週刊レポート
シテイカンリシャセイド

   今回は、「指定管理者制度」という硬〜い話をします。

「官から民への」一環

   2003年9月、地方自治法が改定され、「公の施設の管理を指定管理者が行なってもよい」ことになりました。これは「小泉構造改革」の流れの中で、「自治体のあり方を変える」「官から民へ」の一環として位置づけられています。指定管理者に特に制約はなく、現在の出資団体・NPO法人・営利企業など、だれが実施主体になってもかまいません。

市の管理権限が明確だったのに

   たとえば教育文化会館は、財団法人・札幌市芸術文化財団に管理を委託していました。管理を委託しながらも、「施設の管理権限およびその責任は札幌市が担う」ことが明確になっていました。

施設の管理権限も指定管理者が

   「指定管理者制度」が導入されると、施設の管理権限を「指定管理者」が持ち、利用許可も「指定管理者」が行なうことになります。条例の範囲内であれば料金を自由に設定でき、使用料は指定管理者の収入になります。

公募・または非公募で

   教育文化会館の場合は、今後4年間の維持管理や清掃・運営などが指定管理者に任されます。指定管理者は公募で決まり、「指定管理者選定委員会」が決定します。
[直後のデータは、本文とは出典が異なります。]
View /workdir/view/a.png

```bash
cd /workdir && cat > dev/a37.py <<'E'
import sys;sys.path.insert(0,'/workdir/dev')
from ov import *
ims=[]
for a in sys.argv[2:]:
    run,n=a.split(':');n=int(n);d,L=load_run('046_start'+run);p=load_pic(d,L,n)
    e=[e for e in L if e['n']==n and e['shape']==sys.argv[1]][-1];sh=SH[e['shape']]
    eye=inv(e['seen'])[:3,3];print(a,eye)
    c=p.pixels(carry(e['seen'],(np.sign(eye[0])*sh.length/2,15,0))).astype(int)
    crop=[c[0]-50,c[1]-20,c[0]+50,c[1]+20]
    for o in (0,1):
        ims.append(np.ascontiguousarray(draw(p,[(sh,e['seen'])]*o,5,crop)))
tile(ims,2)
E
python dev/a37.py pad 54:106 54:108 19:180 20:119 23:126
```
非公募で決まる施設もあります。

公的責任が後退

   「公の施設」を公的責任で管理運営していたものを、公募で営利追求の企業にも門戸を開いたことは、「住民福祉の増進」という公的責任の後退につながる懸念があります。市民にとって経費節減・効率性が最重点の民営化が本当に喜ばしいことでしょうか。

札幌市議会では賛成多数で可決

   今議会で、指定管理者導入に関する条例改正の議案が47件出されました。それによって56施設の指定管理者が公募で決められ、17施設が非公募で決められます。日本共産党は、公的責任の明確な非公募の議案には賛成、公募の議案には反対しましたが、10月3日の本会議で、賛成多数でこの制度の導入が決まってしまいました。
   懸念が現実のものにならないよう、みなさんとごいっしょに注視していきたいと思います。